Last Updated:November 28 @ 07:44 am

Brown: Who's Left Holding The Bag In The Bush Tax Cut Debate

By Floyd and MaryBeth Brown

Debates in DC resemble the movie Ground Hog Day. In the movie, Bill Murray is forced to relive the same day over and over again. It feels like yesterday that Capitol Hill was gridlocked in deciding whether to extend the "Bush Tax Cuts" for just the middle class or for everybody. Now, two years later, Congress is back at it again. No progress is made just endless bickering.

While it was nice to keep some more income when the deal was reached, the compromise unfortunately increased spending. But in the long run, the can was just kicked down the road as mountains of money were added to the deficit.

This debate over who should have their taxes cut overlooks the bigger picture, which is our national debt. It stands in the way of actual fiscal reform from happening in Washington, DC. Adding more taxes by way of not extending the "Bush Tax Cuts" will only strangle our fragile economy even more. And cutting taxes without cutting spending, if you think about it, is merely deferring the increase in taxes to some point in the future. It might be good in the short term, but it is disastrous in the long term.

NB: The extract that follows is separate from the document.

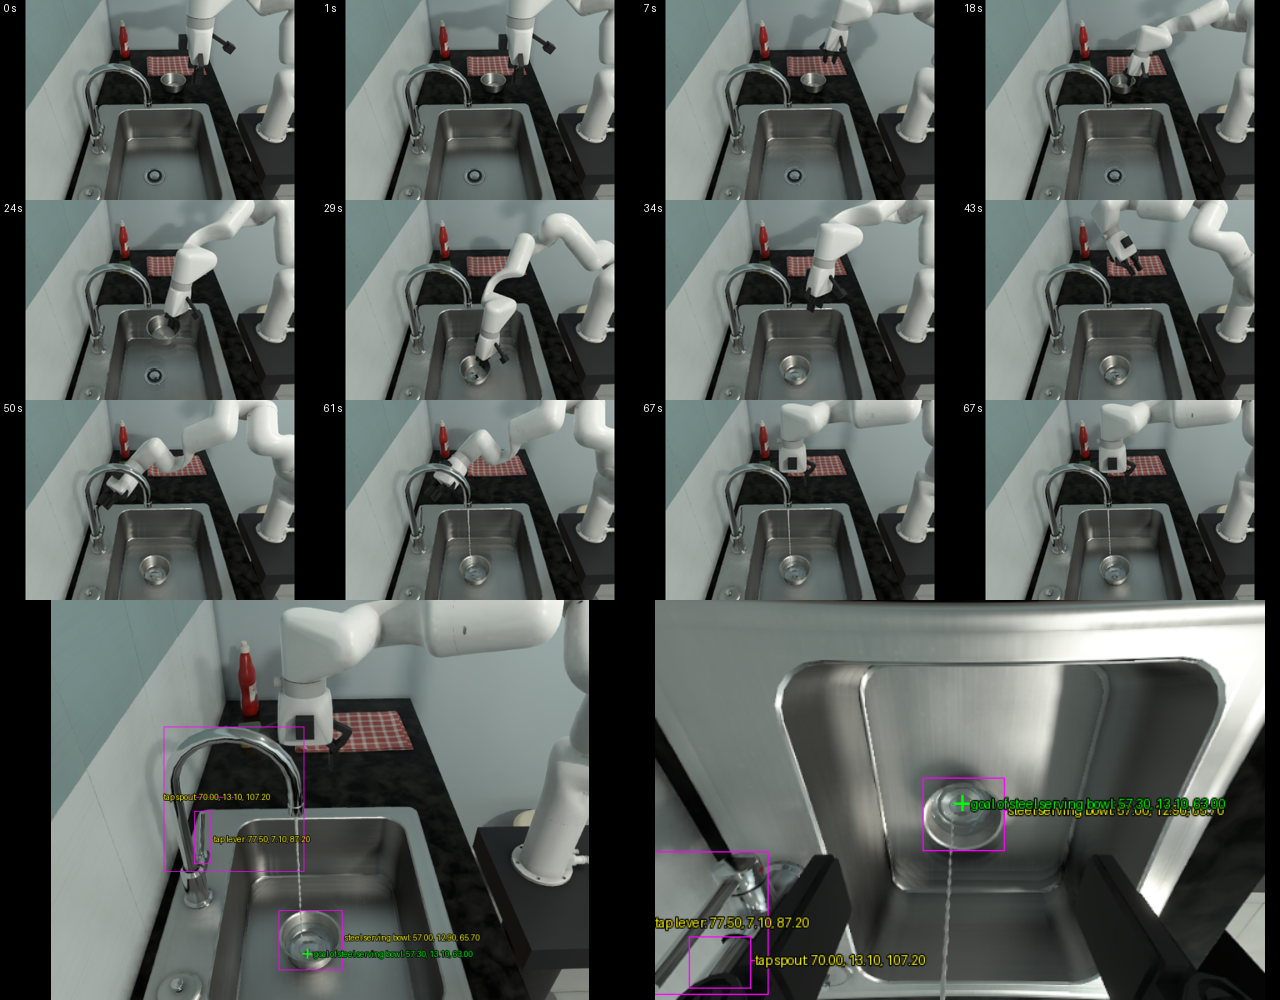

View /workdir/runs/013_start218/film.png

For a practical example, imagine you spend three times the money you actually have coming in (either as a worker or a retiree). When it comes time to pay the monthly bills, you only think about whether to pay with cash or via credit cards, yet you never even consider reducing your expenses. If you think about it, this is the exact dilemma our government is facing.

When our government cuts taxes without cutting spending (or even worse, while growing spending), as has happened many times in recent history, essentially they are subjecting we the taxpayers to an even greater financial obligation in years to come. It's a political sleight of hand. We've fooled ourselves into optimistically thinking somehow it will be easier to deal with an even bigger problem in the future, or selfishly just leave it to future generations.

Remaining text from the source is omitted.